Наиболее знаменитое сочинение Ариосто — поэма «Неистовый Роланд» («Неистовый Орландо»), которая заняла 25 лет (15071532). Сюжет «Неистового Роланда» основан на каролингском эпосе, который в Италии уже давно перенял романтический стиль произведений о рыцарях Круглого стола. Обращение автора поэмы к сюжетам французских рыцарских романов, весьма распространённых и в итальянских народных сказаниях, не было случайным. Подвиги паладинов императора Карла Великого и приключения рыцарей короля Артура, прочно вошедшие в средневековую романистику, впервые объединил в поэме «Влюблённый Орландо» непосредственный предшественник Ариосто при феррарском дворе Маттео Мария Боярдо. Его поэма, создававшаяся в 1483—1494 гг., осталась незавершённой из-за смерти поэта. Ариосто продолжил многие сюжетные линии «Влюблённого Орландо», достаточно стереотипные также и для итальянских народных поэм каролингского и бретонского циклов. "Неистовый Роланд" состоит из трёх крупных эпизодов: нашествие мавров на Францию, безумие Роланда и роман Руджиеро и Брадаманты, прославляющий дом д’Эсте. Три основных части сопровождаются бесконечным количеством второстепенных эпизодов и составляют вместе единую картину, носящую отпечаток великого гения Ариосто.

Герои поэмы Ариосто — искатели приключений, участвующие в сражениях с сарацинами — врагами Карла Великого, с великанами, чудовищами. Они — и влюблённые, верные своим возлюбленным, ради которых совершают смелые подвиги. Неистовый Орландо одержим безумной любовью к Анджелике — черта многих героев средневековых романов (безумие влюблённого в Изольду Тристана, страстная любовь Ланселота и т. д.). Однако традиционные сюжеты и характеры обрели в поэме Ариосто новую жизнь на основе гармоничного синтеза, свойственного эстетике и стилистике Высокого Возрождения. В отличие от средневековых романов поэма Ариосто лишена морализирующей функции, позиция автора пронизана иронией — он создает героико-комическое произведение. Ариосто проявляет исключительную свободу в композиционном построении поэмы, которая состоит из множества переплетающихся и параллельных сюжетных линий, нередко почти зеркально отражающих друг друга. Целое, однако, образует единство, обладающее чертами ренессансной соразмерности.

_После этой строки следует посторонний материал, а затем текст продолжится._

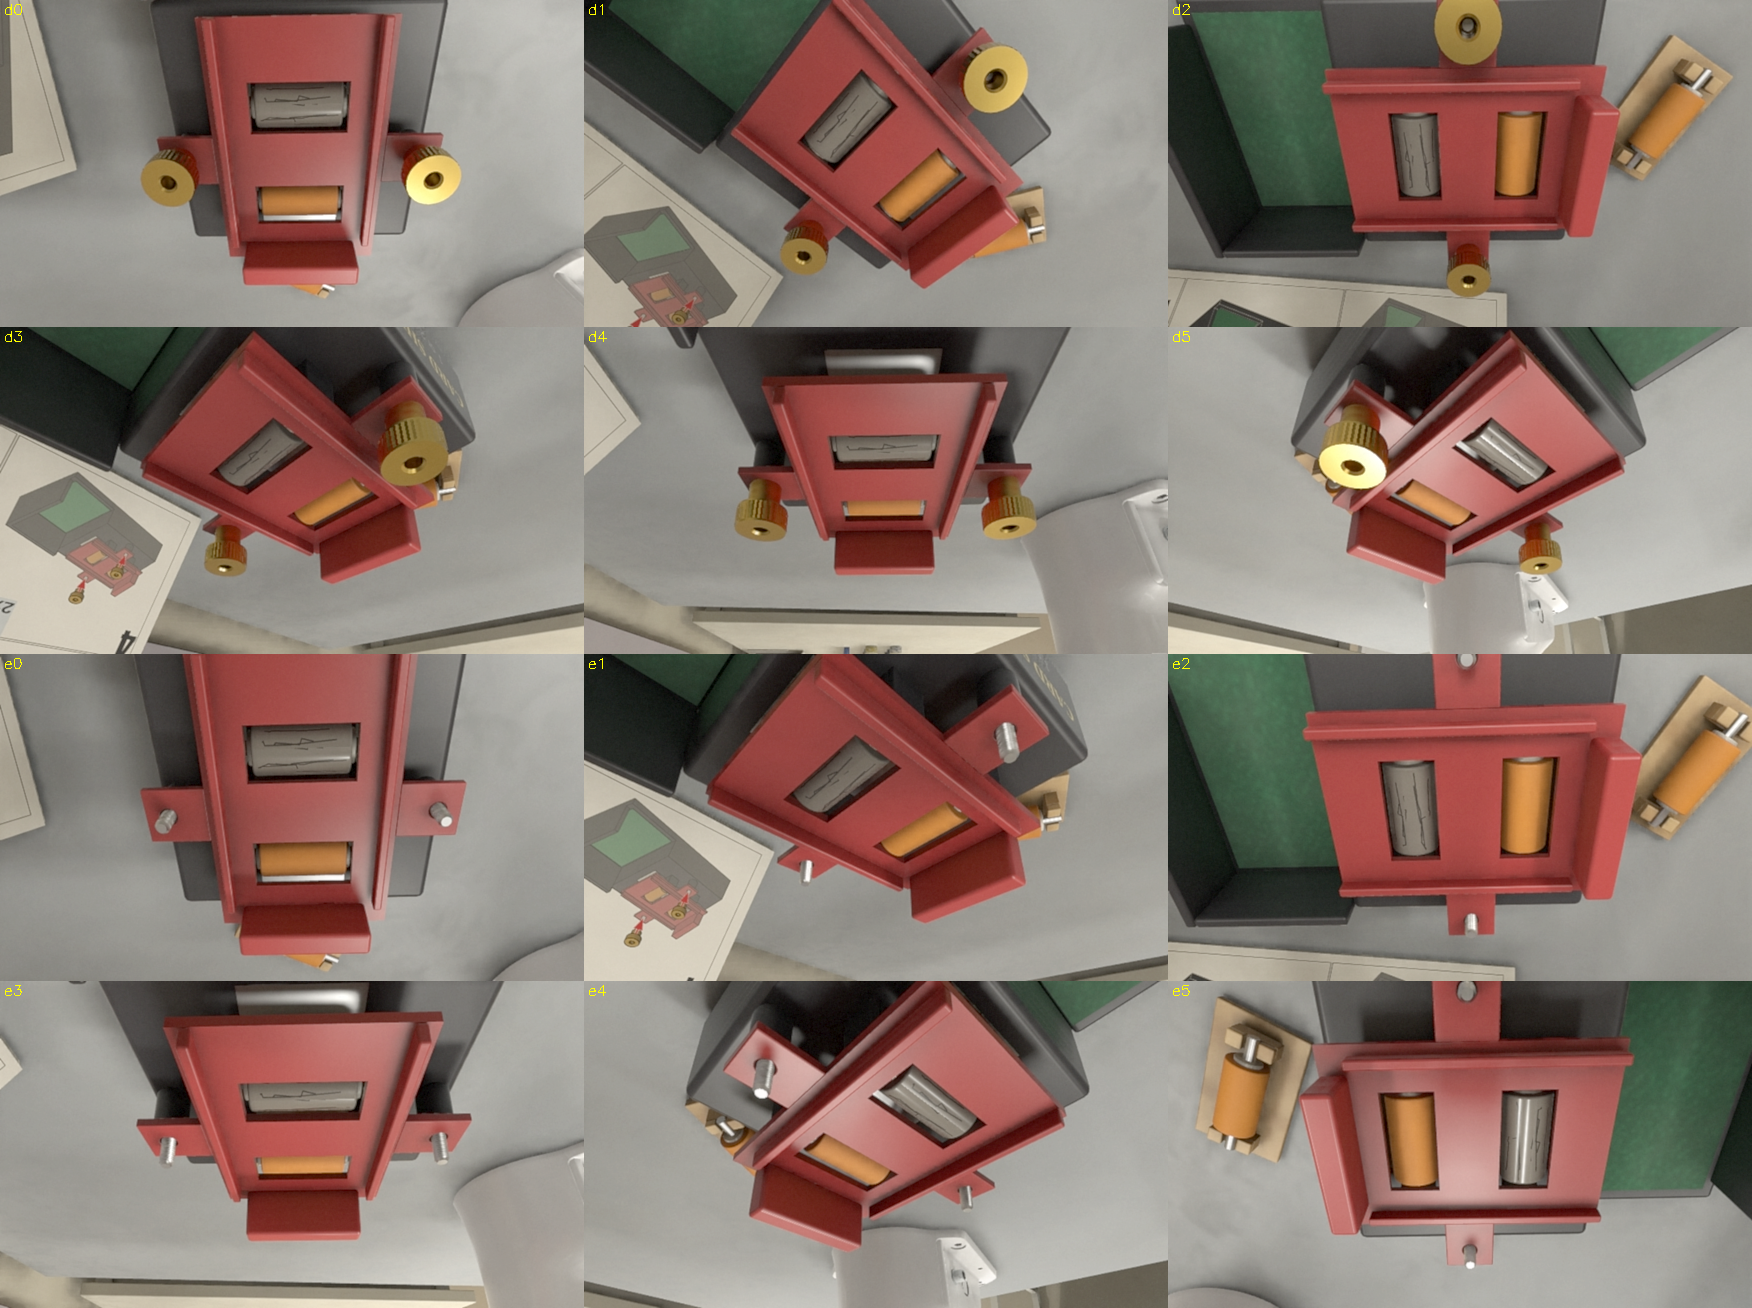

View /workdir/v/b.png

Оперируя материалами средневекового романа, Ариосто принимал скорее его жанровые правила, нежели идеологию. Герои поэмы обладают новыми, ренессансными чертами. Им свойственны полнота человеческих чувств и прежде всего сила земной любви, радостное ощущение жизни, наконец, сильная воля как залог победы в драматических ситуациях. «Золотые октавы» поэмы Ариосто внесли огромный вклад в формирование литературного итальянского языка. В XVI в. «Неистовый Орландо» издавался многократно, поэма была доступна любому грамотному читателю.

Другие произведения

Будучи придворным комедиографом в Ферраре, Ариосто создал ряд прославивших его комедий — «Комедия о сундуке», «Чернокнижник», «Подменённые». Источник комизма он искал в самой действительности, воссоздавая образы горожан, охваченных страстью к наживе или плотским удовольствиям. Вне критики оставался сам герцог Феррары. Его двор, где уже в 80-90-е годы XV в. ставили Плавта и Теренция, оказался родиной ренессансной комедии. Театральные постановки приурочивались, как правило, к сезону карнавальных празднеств, которые отличались здесь особой красочностью.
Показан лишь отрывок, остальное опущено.